Dina se sentó de rodillas sobre el sofá, muy cerca del vejete, cuya espalda se había encorvado.
—Pero no, si has estado espléndido. Una presentación muy bella.
—¿Lo crees?
—Estoy segura. ¿No es verdad Mario que estuvo perfecto, igualito a las chicas del ballet de San Remo? —y me cabeceó para que me acercara a ellos.
—Ah, sí; muy bien —agregaba yo, mientras obedecía—, aunque faltó un poco de seguridad en la quinta posición.
—¿Faltó seguridad en la quinta? ¿Es cierto eso, Dina? —preguntó otra vez inquieto—. ¿Crees que he descendido tanto como para tener que conformarme con la compañía de presentación del Festival?
—¡Pero no! Son bromas. Estuviste siempre perfecto. Además, ¿qué tiene de malo el Festival? Lo ve todo el mundo.
Acarició al viejo de una manera extraña, refregándole la mano por la panza en un movimiento circular y automático.
—Mario, demuéstrale al señor cuánto lo quieres.
Puso mi mano sobre la panza del vejete para que yo continuase con la caricia que ella había comenzado, mientras Dina a su vez se dedicaba a tironearle suavemente de la nariz, con movimientos iguales, sin ninguna variación, absurdos.
Más que un rito entre ellos, lo interpreté como un juego, y decidí rivalizar con Dina inventando caricias disparatadas, sólo que las mías tomaron en seguida un matiz burlón y agresivo que las de Dina no tenían. Ella estuvo un par de minutos dándole palmaditas en la coronilla; de tanto en tanto se detenía y lo miraba con curiosidad, colocando sus ojos muy cerca de los del anciano, que murmuraba: «Por favor, continúa».
Yo, entre otras maravillas de ternura, inventé unos pellizcos en la pantorrilla, a través de las calzas, mientras le decía:
—Esto es importante, le hace mucho bien a los músculos y le da seguridad para la quinta posición.
—Sí, es muy importante para mi quinta.
Lo que empezó como un juego, fue creciendo en violencia por mi parte. Sabía que el viejo no podía protestar ni armar un escándalo mientras llevase puesto su tutu. Concentré mis caricias en su papada. Se la estiré, la sacudí, la masajeé, la apreté para que se deformase. Este juego impedía cualquier expresión del viejo, porque si quería sonreír, le estiraba los labios hasta que su cara fuese una caricatura. Lo mismo ocurría si él esbozaba algún ademán de protesta. La presión de mis manos desordenaba sus gestos hasta un punto en que el reflejo de cualquier sentimiento era imposible en esa cara. Yo trataba de anticipar las reacciones de mi víctima y ridiculizarlas en su propia cara antes de que apareciesen. Cuanto más impedido se veía el anciano de reaccionar, mayor era mi energía con las manos para modelar caricaturas con esas carnes fláccidas.

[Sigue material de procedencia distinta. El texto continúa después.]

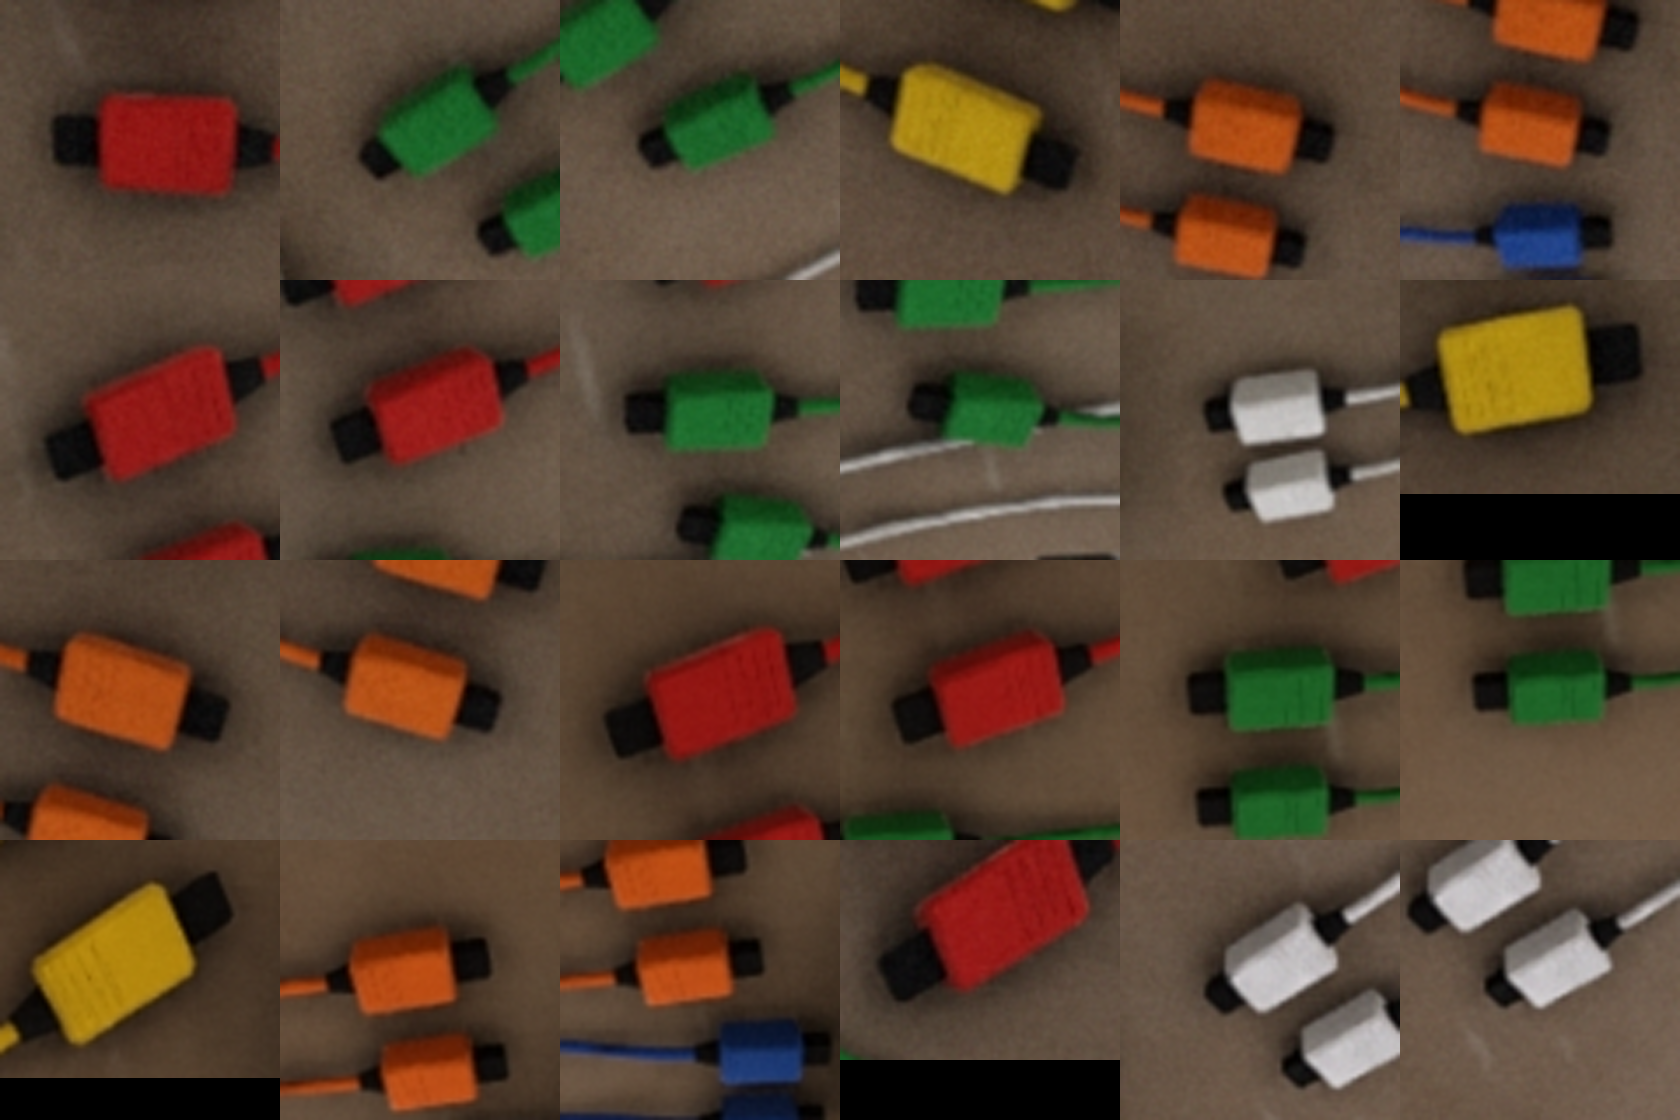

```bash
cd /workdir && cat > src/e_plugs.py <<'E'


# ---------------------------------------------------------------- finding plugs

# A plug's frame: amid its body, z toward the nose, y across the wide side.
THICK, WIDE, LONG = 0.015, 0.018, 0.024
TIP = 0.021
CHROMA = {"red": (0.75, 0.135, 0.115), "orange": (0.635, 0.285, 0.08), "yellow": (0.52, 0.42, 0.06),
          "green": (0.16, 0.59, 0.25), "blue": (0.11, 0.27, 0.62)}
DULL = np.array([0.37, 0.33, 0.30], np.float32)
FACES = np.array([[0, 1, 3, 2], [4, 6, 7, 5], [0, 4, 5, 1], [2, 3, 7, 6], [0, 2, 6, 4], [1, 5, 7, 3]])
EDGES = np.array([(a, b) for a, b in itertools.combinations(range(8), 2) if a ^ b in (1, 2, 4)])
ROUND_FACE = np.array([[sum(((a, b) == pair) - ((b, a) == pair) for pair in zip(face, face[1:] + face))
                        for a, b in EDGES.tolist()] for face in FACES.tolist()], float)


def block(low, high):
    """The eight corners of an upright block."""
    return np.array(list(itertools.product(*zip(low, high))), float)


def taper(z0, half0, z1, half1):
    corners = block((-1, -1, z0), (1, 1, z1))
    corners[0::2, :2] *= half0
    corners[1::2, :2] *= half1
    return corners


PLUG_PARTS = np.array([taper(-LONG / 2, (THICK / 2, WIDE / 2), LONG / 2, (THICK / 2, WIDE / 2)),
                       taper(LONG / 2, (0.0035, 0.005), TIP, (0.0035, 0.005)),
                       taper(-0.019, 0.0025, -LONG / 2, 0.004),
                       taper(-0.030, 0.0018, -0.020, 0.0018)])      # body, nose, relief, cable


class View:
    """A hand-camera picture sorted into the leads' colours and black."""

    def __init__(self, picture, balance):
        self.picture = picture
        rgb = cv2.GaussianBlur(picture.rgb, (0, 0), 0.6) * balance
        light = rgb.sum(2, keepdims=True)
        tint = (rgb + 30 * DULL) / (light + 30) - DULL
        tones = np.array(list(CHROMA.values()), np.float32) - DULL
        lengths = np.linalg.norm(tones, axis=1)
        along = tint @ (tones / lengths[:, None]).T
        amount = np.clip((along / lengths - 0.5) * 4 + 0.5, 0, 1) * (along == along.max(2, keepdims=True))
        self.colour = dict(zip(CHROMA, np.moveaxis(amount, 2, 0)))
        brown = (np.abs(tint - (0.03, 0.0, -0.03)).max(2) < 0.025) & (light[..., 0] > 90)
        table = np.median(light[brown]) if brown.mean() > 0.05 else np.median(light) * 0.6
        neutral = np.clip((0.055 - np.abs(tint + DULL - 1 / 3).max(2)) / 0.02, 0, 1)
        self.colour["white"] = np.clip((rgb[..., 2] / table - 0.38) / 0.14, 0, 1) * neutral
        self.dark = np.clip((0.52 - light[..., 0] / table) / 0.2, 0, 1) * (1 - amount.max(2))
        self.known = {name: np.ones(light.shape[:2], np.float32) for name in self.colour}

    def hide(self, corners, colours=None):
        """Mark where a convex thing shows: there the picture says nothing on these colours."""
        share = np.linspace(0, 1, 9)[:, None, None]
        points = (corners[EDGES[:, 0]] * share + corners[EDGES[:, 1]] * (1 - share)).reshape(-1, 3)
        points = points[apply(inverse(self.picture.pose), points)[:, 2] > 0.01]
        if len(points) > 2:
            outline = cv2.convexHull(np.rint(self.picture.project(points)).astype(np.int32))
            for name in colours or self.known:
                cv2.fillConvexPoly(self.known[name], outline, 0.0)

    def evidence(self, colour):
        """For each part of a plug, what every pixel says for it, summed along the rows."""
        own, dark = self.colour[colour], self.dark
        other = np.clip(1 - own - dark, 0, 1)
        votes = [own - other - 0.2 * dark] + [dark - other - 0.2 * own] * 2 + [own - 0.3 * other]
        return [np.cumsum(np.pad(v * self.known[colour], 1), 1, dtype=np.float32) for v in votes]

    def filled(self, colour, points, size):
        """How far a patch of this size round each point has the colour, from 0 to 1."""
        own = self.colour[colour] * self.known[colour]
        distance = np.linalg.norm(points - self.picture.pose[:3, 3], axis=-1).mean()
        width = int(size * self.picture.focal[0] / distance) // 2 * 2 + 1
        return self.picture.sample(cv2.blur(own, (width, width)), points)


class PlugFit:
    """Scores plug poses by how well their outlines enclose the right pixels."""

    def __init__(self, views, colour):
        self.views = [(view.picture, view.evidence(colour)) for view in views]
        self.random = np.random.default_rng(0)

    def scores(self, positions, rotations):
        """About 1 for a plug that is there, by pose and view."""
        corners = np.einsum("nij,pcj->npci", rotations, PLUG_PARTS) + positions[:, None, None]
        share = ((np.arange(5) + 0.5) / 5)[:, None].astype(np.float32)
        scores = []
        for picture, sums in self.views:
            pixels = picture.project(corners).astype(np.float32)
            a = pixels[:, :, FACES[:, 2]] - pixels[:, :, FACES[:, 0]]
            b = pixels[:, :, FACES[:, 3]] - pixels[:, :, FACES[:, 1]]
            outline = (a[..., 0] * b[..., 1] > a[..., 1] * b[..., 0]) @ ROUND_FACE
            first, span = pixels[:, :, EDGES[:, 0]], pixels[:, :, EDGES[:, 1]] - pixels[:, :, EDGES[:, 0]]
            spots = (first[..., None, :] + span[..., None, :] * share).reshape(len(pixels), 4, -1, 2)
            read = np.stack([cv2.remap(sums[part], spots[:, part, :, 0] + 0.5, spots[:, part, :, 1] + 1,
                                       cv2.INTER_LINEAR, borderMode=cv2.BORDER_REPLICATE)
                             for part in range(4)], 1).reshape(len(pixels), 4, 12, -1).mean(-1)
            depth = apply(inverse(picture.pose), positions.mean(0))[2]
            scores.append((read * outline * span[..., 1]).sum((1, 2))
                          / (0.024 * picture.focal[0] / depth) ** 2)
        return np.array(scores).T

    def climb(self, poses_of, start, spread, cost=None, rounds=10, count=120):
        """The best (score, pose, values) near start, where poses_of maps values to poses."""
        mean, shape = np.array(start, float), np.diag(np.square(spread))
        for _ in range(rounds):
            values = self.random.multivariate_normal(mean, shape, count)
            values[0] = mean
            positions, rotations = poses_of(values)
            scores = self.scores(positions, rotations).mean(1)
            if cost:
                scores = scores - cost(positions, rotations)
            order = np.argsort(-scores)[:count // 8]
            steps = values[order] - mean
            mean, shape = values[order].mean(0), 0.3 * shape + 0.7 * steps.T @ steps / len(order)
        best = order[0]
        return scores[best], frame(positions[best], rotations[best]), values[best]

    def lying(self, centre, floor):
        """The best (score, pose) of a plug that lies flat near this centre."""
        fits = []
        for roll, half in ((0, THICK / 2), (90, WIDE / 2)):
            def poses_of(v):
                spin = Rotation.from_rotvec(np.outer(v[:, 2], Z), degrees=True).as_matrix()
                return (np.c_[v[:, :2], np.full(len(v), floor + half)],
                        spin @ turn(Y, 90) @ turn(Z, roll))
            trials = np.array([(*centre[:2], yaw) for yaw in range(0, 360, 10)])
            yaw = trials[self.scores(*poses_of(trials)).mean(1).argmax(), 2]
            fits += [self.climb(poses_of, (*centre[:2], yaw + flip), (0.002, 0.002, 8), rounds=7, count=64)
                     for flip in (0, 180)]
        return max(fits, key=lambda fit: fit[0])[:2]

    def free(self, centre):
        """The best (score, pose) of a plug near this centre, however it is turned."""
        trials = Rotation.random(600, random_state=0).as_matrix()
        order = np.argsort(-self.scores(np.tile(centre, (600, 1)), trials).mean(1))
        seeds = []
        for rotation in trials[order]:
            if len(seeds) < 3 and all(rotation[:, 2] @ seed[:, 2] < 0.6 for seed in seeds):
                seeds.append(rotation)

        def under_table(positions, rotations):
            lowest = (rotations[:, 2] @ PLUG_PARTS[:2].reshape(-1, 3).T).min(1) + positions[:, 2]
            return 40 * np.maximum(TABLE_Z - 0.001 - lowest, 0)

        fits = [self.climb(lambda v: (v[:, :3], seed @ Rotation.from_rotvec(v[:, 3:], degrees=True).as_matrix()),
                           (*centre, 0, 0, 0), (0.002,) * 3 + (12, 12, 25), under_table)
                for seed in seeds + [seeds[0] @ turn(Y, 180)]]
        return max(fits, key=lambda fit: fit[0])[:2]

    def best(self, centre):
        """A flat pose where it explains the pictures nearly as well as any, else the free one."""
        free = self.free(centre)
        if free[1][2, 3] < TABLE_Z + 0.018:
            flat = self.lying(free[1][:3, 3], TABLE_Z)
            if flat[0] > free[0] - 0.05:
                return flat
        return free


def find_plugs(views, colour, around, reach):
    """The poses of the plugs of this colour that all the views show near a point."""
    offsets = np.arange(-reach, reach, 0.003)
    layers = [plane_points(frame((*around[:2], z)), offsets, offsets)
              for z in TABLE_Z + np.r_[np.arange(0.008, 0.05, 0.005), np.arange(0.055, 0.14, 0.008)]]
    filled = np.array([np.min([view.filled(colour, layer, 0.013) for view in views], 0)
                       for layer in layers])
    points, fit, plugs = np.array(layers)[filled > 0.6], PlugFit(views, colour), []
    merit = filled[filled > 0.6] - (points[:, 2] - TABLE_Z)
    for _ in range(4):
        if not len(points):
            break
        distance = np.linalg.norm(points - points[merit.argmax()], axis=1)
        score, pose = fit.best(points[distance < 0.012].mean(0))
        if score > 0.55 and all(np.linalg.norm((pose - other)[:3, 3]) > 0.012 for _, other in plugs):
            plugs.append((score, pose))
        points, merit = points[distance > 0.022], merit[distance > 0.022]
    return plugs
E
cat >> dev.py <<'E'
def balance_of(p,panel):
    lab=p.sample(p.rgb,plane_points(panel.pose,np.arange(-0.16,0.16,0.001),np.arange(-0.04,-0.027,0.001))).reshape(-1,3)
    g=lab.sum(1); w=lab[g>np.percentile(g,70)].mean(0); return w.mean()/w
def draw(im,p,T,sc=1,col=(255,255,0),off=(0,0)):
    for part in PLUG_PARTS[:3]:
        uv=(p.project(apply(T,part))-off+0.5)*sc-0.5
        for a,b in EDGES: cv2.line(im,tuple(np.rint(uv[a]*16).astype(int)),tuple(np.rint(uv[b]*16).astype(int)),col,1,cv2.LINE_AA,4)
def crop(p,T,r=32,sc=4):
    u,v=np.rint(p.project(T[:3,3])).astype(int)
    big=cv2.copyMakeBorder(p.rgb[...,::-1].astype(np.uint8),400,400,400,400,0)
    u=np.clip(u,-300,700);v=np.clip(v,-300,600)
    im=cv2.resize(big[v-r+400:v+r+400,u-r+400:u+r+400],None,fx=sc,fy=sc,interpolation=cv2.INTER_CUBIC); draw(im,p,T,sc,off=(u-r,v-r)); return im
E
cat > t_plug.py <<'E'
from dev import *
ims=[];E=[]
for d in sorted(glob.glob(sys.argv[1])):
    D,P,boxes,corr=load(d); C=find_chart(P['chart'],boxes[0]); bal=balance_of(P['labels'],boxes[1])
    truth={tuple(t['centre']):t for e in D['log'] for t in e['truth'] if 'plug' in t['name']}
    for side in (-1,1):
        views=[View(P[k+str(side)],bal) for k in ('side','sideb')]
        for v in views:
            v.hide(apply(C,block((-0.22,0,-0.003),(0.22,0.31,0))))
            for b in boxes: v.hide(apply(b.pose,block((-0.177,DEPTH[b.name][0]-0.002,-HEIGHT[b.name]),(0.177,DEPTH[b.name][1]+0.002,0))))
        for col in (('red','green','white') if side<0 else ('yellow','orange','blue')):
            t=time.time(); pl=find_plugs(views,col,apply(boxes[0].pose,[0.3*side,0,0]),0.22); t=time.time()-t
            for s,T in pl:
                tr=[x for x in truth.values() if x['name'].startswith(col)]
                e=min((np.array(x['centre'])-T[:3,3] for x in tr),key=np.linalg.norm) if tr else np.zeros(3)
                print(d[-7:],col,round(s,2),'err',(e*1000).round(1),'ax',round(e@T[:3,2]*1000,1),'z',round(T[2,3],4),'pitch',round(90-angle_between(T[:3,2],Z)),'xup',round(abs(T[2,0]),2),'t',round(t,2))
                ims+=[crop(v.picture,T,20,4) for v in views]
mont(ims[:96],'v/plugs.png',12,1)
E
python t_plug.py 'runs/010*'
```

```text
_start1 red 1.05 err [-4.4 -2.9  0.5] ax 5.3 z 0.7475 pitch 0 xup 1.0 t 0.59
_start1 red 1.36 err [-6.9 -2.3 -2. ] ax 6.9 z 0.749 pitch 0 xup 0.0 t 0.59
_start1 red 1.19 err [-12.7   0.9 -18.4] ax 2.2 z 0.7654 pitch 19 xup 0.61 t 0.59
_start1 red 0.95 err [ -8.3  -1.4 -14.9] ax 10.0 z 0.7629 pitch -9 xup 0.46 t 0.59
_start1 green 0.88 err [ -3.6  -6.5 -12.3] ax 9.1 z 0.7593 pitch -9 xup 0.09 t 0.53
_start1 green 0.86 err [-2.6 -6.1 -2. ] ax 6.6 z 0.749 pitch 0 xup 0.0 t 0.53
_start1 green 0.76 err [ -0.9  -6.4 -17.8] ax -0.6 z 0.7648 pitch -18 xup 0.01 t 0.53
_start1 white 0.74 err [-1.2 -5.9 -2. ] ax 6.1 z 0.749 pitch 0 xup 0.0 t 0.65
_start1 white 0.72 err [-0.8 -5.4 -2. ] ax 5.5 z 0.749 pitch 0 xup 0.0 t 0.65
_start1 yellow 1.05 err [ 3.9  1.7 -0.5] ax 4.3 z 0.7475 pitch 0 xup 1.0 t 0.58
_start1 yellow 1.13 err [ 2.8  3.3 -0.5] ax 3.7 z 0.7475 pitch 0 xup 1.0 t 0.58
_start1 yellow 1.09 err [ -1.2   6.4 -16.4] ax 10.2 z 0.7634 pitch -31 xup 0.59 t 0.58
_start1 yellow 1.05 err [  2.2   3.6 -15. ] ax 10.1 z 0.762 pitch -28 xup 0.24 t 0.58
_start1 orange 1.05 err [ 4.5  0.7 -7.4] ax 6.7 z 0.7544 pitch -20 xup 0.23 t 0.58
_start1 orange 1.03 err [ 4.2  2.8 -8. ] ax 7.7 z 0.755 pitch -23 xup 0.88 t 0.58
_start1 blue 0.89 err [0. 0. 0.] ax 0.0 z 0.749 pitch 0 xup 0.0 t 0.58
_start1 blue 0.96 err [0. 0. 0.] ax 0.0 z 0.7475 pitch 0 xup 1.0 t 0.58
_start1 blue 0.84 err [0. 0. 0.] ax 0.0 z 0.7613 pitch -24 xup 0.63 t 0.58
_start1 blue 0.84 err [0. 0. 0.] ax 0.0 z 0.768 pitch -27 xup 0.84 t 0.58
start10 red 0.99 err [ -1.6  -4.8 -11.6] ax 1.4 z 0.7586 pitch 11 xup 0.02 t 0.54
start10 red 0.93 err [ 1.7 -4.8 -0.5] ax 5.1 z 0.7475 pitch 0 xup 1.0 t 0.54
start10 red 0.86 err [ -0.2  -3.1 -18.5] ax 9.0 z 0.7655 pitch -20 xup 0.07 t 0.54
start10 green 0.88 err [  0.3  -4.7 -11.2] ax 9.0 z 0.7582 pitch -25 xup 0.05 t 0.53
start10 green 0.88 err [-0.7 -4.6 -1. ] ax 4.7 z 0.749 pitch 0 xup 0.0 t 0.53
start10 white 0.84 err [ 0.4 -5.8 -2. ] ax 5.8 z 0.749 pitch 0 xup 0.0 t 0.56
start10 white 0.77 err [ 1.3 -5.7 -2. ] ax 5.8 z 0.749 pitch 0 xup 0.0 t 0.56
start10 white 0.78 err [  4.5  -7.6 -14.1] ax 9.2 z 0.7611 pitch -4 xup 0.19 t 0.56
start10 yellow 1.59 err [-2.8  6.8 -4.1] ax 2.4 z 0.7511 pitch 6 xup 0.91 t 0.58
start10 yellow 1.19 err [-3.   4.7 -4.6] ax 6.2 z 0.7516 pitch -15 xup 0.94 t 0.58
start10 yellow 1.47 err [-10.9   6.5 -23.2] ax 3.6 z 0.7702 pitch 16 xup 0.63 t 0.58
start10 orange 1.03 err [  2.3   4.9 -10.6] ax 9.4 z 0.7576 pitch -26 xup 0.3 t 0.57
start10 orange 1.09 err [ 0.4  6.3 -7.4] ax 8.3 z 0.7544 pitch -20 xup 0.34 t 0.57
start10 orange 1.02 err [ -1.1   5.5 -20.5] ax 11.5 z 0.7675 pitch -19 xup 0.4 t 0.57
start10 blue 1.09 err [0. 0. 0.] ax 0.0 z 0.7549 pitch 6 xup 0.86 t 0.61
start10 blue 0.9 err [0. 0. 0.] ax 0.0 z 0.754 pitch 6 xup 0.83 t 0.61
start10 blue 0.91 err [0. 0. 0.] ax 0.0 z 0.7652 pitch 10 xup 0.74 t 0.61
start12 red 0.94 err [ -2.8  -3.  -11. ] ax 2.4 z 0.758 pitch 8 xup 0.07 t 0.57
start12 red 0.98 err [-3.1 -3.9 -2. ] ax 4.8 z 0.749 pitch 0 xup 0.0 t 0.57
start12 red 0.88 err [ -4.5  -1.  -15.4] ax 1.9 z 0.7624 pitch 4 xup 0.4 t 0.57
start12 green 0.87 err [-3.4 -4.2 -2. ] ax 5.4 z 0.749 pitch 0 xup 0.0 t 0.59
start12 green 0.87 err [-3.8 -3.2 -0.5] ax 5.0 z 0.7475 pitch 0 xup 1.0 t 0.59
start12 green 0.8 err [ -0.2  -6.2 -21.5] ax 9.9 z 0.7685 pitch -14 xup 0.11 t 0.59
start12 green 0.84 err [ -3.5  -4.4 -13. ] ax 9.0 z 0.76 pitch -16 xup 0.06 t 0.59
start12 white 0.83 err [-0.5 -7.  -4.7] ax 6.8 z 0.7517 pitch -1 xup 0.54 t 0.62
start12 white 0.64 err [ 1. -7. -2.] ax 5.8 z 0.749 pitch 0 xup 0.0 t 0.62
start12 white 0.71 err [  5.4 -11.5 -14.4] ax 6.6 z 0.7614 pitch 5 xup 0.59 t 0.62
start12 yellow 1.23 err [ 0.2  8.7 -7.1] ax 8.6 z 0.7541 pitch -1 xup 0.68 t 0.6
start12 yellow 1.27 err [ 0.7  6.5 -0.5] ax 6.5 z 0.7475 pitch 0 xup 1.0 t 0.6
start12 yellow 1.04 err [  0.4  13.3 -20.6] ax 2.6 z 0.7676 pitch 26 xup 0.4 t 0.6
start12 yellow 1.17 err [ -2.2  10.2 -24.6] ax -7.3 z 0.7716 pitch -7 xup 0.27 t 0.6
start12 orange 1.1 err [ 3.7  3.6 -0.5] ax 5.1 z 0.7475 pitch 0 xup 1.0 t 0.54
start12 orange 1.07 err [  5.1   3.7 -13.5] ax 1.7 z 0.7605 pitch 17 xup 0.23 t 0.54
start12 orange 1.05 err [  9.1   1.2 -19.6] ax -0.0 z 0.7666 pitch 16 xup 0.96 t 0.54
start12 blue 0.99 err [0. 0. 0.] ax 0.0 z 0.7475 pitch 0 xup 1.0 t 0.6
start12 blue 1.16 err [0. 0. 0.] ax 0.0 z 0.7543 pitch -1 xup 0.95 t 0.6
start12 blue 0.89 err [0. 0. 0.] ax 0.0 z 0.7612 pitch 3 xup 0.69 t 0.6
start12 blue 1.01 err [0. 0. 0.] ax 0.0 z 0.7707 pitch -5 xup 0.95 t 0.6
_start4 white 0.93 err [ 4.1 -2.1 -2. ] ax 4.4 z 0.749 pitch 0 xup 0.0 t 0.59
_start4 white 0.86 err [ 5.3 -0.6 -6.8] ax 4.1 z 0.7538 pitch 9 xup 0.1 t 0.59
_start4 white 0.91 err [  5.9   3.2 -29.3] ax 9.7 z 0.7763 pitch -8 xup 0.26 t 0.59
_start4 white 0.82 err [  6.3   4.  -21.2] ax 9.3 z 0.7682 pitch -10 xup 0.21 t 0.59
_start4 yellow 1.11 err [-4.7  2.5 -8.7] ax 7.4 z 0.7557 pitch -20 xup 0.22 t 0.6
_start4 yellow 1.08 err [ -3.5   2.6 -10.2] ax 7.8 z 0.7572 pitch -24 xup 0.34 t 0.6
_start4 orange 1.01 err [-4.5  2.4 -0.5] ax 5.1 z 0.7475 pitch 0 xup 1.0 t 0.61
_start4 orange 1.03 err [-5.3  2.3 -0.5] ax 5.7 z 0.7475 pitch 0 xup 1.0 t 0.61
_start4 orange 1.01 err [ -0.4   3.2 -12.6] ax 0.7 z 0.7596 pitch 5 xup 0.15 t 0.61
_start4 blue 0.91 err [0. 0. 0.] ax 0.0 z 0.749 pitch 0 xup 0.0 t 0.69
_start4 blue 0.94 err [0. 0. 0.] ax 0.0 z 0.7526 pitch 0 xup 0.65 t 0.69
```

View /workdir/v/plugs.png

En lugar de mis caricias crueles, Dina le dispensaba al viejo ternezas y besos, siempre sobre el límite entre lo paródico y lo cariñoso. A pesar de que no había un acuerdo previo, nuestras zonas de acción nunca se superponían, de manera que si yo le estiraba una oreja y le soplaba con fuerza en ella hasta terminar con un alarido imprevisto, Dina le acariciaba con un solo dedo el hombro opuesto y le aplicaba pequeños masajes en la piel correosa y colgante.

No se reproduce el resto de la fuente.